Operator: Our last question is from Stephanie Moore from Jefferies.
Stephanie Benjamin Moore: Maybe circling back to the part of Scott's question on the supply and demand environment, but focusing on the demand environment. Clearly, it's been very weak for some time, and we can all look at the data, including PMIs and the likes. What -- but I guess overall, still a relatively healthy macro depending on what you look at it. So what do you believe we need to see in terms of the demand environment ultimately improving? Are you hearing any early optimism about this in 2026? And then maybe also, anything you can call out from an end market exposure where you're seeing maybe some underlying strength or maybe weaknesses too?
Frank Lonegro: Stephanie, so let me try to take a stab at it. What would we need to see in order for the demand environment to improve? I think first and foremost, you need to have stable trade policy and have some of the relations between U.S., China, U.S., Canada, U.S., Mexico. The more normalization we can see there, I think the better for people deploying capital, which is ultimately what it comes down to. I also think the consumer, if they were to shift a little bit more back to goods rather than services, that would certainly be helpful.
I think the Big Beautiful Bill and the unlocked potential there, which is certainly going to create the possibility of additional cash flow in companies so they're certainly going to have the capital to deploy. But again, I think you need normalization of trade relations to get to a better spot to allow people to do that. In terms of interest rates and Fed policy, we'll all be ears open tomorrow to see what the Fed is going to do. And ultimately, what's the impact on medium- and longer-term rates because that would help out on the automotive side and on the housing side.
In terms of bright spots, we clearly have seen a significant uptick in our unsided business and in our heavy haul business. And so continuing to see that play out over time would certainly be helpful from a Landstar perspective. The AI data center, commercial AC associated with that, the power gen, like all of the things that are in that AI ecosystem, we have seen the benefit of. And then I think we've seen a little bit of an uptick in the quarter relative to prior quarters in the U.S./Mexico cross-border business, which has been down for us for several quarters, and we're actually seeing it improve. So that feels pretty good.
So I can paint you a good picture for next year, but we just haven't seen it. Right now, it's on paper. I haven't been able to see anything that would tell you that those are actually what's going to transpire when we flip the calendar to January 1.
Operator: Thank you. At this time, I show no further questions. I would like to turn the call back over to you, sir, for closing remarks.
Frank Lonegro: Thank you, Elmer. In closing, while the freight environment remains challenging, we believe we have seen some positive signals.
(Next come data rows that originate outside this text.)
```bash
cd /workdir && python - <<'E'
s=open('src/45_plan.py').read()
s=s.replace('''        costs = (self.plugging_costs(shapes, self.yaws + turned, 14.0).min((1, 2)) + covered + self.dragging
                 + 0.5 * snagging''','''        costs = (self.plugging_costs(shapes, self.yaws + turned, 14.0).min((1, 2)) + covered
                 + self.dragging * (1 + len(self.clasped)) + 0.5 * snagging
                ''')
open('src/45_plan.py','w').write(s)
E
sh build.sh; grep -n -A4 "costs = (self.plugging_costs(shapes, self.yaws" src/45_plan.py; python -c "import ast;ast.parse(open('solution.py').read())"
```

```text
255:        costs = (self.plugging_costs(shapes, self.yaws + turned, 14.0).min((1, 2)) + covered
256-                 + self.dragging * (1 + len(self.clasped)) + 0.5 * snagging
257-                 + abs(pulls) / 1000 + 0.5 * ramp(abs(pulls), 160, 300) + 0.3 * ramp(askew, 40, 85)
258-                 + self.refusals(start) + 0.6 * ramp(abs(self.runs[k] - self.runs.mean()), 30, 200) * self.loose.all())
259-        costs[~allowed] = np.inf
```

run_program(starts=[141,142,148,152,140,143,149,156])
We were encouraged by the modest sequential pricing improvement we experienced during the third quarter. And with a choppy industrial economic backdrop, we were extremely pleased with the 17% year-over-year revenue increase in our heavy haul service offering. We also believe the potential impact of various federal regulatory developments could provide some positive lift for our BCO business, in particular. And regardless of the economic environment, the resiliency of the Landstar variable cost business model continues to generate significant free cash flow.
Landstar has always been a cyclical growth company, and we are well positioned to navigate the coming months as we continue to look forward to higher highs when the freight market turns our way. Thank you for joining us this afternoon. We look forward to speaking with you again on our 2025 fourth quarter earnings conference call in late January. Thank you.